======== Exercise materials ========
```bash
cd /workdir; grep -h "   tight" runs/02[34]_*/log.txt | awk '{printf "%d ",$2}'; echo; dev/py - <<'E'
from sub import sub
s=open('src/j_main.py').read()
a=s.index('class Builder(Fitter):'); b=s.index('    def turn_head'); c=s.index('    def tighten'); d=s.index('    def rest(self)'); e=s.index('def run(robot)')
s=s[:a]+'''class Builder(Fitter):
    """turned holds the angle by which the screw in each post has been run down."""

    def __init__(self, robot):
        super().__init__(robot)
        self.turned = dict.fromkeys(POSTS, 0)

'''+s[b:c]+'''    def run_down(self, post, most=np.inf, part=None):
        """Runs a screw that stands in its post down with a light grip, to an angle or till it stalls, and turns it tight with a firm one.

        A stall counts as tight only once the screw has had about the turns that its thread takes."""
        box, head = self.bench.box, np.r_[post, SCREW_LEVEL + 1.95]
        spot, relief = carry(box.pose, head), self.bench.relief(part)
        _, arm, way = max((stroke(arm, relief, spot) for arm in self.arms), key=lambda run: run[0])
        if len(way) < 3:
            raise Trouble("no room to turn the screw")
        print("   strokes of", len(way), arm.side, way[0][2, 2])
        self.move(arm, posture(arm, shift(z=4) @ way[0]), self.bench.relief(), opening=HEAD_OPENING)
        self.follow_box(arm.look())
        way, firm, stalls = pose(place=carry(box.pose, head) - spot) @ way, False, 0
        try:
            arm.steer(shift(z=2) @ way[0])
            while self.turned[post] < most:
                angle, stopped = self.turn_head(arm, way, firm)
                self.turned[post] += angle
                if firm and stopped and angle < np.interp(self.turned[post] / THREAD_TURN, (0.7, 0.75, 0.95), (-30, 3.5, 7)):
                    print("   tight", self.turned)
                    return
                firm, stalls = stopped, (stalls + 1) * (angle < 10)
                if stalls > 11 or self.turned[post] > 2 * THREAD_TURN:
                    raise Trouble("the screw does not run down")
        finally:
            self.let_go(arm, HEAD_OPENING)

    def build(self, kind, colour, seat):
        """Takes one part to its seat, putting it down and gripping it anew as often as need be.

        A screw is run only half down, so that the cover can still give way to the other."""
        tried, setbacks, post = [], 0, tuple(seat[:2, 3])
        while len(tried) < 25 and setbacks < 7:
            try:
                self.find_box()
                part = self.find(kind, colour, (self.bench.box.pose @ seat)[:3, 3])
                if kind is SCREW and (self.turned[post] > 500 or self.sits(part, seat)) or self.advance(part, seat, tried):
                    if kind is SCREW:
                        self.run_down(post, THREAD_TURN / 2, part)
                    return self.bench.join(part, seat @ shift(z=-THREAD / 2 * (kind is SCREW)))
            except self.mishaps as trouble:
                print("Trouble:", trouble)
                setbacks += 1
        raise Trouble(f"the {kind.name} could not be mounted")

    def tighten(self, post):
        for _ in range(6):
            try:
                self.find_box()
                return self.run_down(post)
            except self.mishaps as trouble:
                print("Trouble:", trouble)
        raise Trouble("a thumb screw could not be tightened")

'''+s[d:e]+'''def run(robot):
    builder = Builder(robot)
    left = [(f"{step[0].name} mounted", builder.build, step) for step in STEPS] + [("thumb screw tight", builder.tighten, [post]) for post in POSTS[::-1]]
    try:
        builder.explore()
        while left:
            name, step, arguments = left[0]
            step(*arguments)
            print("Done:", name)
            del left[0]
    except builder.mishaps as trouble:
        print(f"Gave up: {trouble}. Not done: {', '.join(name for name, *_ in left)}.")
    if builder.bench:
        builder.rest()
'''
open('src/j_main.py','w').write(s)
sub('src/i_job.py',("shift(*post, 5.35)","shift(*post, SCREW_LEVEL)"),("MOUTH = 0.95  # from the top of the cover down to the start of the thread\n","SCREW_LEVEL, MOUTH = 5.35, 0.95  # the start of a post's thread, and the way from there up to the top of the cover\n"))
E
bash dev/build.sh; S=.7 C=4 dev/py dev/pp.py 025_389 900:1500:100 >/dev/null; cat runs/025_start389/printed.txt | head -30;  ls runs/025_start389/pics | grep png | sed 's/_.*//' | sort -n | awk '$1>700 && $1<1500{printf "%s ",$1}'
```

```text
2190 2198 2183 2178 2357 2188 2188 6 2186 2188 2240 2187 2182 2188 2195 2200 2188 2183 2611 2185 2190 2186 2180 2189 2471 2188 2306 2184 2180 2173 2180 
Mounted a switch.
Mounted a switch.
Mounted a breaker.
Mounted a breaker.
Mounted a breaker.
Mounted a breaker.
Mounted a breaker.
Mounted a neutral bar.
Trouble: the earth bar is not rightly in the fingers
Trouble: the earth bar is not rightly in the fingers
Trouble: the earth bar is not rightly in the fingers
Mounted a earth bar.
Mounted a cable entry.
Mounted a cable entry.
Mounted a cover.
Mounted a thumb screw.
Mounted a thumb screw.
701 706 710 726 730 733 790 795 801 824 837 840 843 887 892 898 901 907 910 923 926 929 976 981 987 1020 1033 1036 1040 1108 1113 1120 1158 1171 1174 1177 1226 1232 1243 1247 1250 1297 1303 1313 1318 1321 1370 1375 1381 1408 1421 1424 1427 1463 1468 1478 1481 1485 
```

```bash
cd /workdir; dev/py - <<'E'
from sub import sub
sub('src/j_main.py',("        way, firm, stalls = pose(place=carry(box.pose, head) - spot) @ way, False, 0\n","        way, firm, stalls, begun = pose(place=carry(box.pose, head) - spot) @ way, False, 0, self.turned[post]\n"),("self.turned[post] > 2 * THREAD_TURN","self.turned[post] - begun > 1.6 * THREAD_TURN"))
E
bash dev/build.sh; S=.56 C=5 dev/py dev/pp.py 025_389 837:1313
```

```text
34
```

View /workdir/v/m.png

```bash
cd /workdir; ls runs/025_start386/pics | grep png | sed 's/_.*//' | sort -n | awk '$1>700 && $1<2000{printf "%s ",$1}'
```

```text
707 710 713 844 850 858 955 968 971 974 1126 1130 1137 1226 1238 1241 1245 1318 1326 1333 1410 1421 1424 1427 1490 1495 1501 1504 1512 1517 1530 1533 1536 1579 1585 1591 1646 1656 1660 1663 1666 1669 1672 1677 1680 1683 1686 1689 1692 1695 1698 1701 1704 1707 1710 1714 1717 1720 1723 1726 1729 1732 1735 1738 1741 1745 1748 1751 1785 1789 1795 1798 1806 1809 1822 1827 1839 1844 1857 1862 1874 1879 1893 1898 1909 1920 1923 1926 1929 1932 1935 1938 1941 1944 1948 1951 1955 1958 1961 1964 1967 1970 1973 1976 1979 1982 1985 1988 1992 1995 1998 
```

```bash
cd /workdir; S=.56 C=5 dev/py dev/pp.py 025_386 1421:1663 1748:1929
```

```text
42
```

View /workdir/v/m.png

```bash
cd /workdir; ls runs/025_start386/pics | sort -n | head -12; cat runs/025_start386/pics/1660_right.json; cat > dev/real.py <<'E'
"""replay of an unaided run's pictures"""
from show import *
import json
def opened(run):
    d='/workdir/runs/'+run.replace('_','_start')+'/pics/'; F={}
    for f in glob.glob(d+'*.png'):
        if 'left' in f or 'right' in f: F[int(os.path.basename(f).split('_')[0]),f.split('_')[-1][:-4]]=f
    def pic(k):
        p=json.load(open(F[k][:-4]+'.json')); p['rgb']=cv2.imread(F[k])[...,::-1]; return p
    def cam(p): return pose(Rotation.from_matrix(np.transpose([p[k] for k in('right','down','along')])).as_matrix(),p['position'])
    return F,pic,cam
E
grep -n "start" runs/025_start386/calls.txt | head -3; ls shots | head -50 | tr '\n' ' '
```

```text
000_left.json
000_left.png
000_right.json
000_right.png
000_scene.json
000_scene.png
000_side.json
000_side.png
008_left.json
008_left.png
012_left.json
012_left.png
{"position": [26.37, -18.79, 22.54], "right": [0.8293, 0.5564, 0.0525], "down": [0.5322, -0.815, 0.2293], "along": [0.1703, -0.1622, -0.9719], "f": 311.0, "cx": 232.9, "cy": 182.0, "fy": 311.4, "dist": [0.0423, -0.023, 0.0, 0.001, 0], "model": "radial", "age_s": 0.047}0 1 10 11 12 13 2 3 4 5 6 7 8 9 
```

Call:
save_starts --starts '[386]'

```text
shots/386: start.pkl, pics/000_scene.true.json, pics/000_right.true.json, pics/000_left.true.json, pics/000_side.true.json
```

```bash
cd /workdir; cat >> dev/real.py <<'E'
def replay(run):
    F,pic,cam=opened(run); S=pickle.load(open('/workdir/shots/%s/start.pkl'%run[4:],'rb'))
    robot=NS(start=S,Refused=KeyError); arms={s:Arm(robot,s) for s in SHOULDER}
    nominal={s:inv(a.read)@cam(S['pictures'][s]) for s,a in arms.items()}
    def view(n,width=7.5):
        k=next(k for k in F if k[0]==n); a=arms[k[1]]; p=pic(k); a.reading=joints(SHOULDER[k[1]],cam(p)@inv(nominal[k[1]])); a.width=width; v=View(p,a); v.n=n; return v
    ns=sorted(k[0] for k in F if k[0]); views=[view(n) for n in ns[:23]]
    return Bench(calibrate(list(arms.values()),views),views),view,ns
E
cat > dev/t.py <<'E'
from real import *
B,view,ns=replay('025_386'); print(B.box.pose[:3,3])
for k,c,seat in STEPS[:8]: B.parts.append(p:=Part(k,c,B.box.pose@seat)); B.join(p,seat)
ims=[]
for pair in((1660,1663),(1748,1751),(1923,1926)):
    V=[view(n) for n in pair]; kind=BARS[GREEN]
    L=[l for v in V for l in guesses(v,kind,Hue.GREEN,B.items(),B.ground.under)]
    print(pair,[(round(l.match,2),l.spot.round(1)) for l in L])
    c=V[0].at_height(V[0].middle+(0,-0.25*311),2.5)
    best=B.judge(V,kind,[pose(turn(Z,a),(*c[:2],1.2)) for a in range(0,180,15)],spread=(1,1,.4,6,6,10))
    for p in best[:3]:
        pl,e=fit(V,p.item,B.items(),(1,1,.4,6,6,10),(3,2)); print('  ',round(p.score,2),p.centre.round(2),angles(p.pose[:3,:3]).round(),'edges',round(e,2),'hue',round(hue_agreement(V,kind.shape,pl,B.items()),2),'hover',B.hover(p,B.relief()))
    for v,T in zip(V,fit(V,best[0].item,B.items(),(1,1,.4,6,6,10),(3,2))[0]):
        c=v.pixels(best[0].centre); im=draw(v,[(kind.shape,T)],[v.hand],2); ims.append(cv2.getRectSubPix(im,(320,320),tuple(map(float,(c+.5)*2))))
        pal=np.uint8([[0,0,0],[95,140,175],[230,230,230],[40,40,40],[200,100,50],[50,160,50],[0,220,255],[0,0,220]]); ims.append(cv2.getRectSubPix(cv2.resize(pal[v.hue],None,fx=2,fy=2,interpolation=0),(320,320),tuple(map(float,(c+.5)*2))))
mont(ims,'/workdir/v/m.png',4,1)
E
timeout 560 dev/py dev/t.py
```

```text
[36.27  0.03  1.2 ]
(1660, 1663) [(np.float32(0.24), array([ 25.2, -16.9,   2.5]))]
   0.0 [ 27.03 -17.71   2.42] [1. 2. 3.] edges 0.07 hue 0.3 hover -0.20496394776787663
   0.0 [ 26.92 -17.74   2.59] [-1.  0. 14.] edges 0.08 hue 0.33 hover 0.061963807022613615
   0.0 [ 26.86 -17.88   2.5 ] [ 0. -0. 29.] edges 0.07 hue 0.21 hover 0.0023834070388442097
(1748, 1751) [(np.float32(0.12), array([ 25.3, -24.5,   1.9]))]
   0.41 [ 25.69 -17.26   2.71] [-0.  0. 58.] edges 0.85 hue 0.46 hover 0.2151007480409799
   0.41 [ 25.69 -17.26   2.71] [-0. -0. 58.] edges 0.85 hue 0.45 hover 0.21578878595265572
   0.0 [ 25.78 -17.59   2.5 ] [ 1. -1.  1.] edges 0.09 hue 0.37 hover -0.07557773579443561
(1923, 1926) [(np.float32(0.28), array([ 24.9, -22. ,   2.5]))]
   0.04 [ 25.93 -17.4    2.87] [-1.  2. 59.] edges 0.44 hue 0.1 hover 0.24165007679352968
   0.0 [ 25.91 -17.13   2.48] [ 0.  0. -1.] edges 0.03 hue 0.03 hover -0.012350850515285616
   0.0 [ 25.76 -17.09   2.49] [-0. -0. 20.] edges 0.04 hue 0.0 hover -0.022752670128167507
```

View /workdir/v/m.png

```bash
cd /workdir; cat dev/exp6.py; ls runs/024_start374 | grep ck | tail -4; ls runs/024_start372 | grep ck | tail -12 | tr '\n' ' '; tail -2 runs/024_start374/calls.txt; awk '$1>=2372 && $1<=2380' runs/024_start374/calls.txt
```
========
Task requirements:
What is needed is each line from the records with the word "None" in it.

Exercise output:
'''+s[b:c]+'''    def run_down(self, post, most=np.inf, part=None):
        pal=np.uint8([[0,0,0],[95,140,175],[230,230,230],[40,40,40],[200,100,50],[50,160,50],[0,220,255],[0,0,220]]); ims.append(cv2.getRectSubPix(cv2.resize(pal[v.hue],None,fx=2,fy=2,interpolation=0),(320,320),tuple(map(float,(c+.5)*2))))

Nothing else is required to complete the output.